Today’s solar roofscape is dominated by south-facing panels, as confirmed by Opower’s recent analysis of 110,000 solar homes in California. That makes sense, since south-facing panels capture the most sunlight and produce the most energy over the course of a year.
This year, however, saw an increasing number of energy thinkers pivoting toward the western sky. That’s because west-facing systems, unlike south-facing systems, are best at generating power in the late afternoon — when the grid can benefit the most from the extra juice. Such is the context for California’s new $500 incentive for west-facing solar rooftops, and the proposal by Arizona’s largest electric utility to award a monthly $30 payment to customers hosting west-facing systems.
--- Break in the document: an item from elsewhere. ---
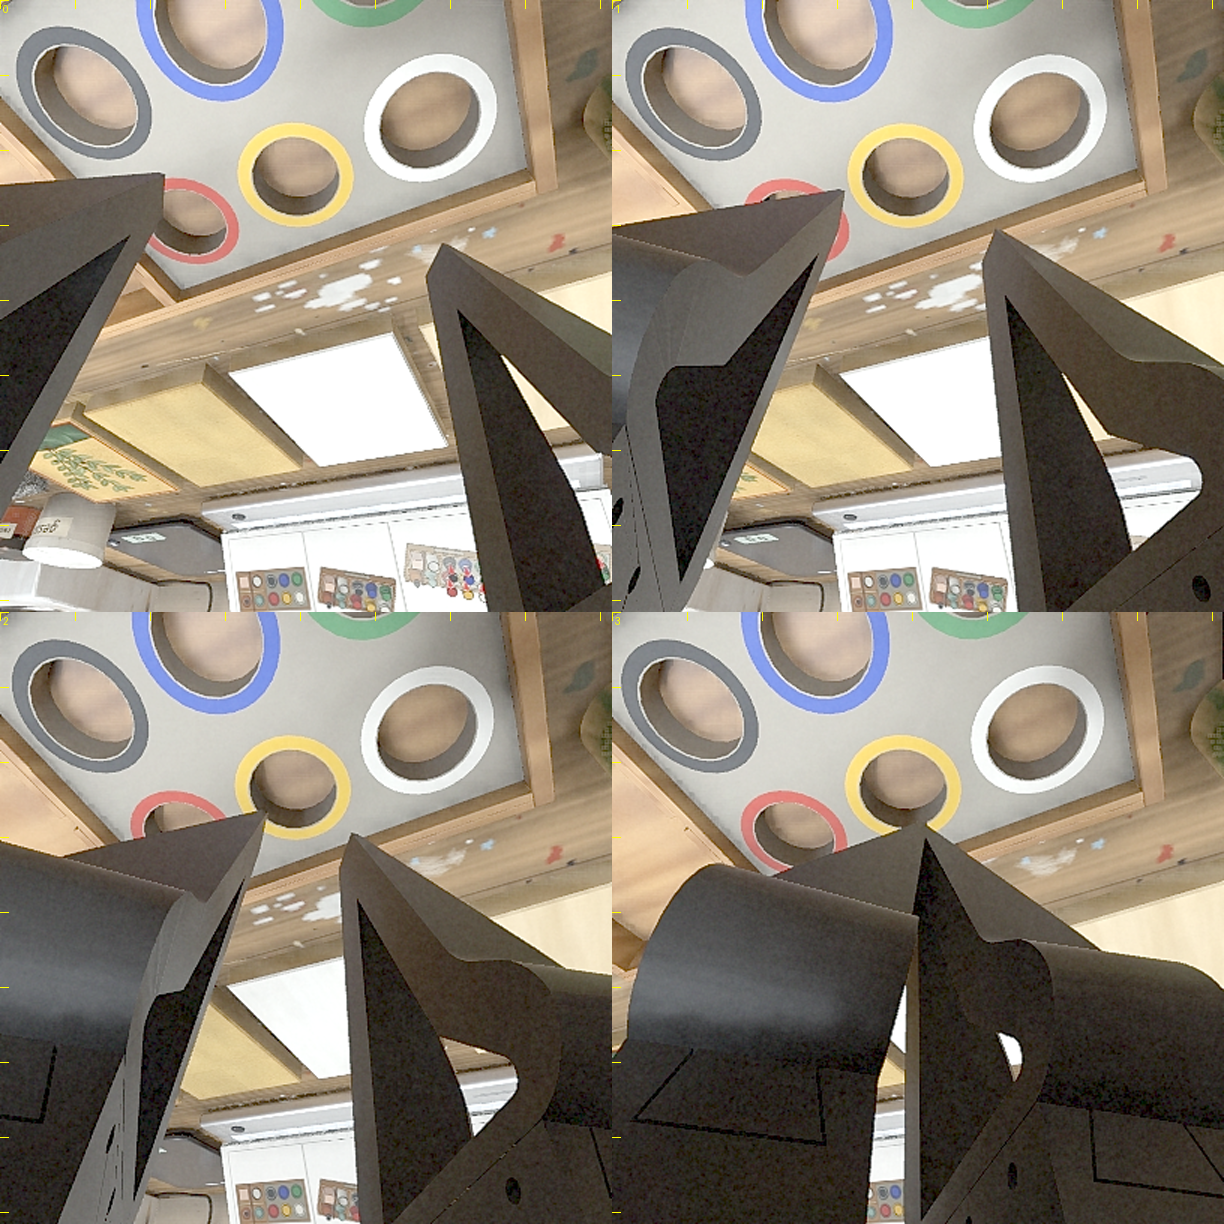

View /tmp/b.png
Only around one of every ten solar rooftops point west today, but a sufficiently large westward shift could make solar energy an essential asset in helping utilities meet peak electric demand. A region with 25,000 solar rooftops, if strategically oriented, could send as much late-afternoon power back to the grid as a 50-megawatt natural gas peaker plant.
This year’s Nobel Prize in physics went to three Japanese scientists who built the first blue light-emitting diode (LED). Their technology paved the way for the white LED bulbs you can buy at the store today, which are 19x more efficient than conventional incandescent light bulbs and can last 50x to 100x longer.
There are two big reasons that white LEDs are a transformative innovation. First, a full fifth of the world’s electricity use goes toward lighting; more efficient bulbs represent an opportunity to dramatically cut global energy consumption. Second, there are 1.5 billion people who aren’t connected to the power grid. LEDs use so little energy that you can run them off cheap, local solar panels — which means there’s finally technology in place to light every home on earth.
In the Nobel Prize announcement, the Royal Swedish Academy of Sciences wrote that “incandescent light bulbs lit the 20th century; the 21st century will be lit by LED lamps.” That’s a bright idea — and like a lot of the trends we’ve covered, one that illuminates what’s possible for 2015.
Comments are closed.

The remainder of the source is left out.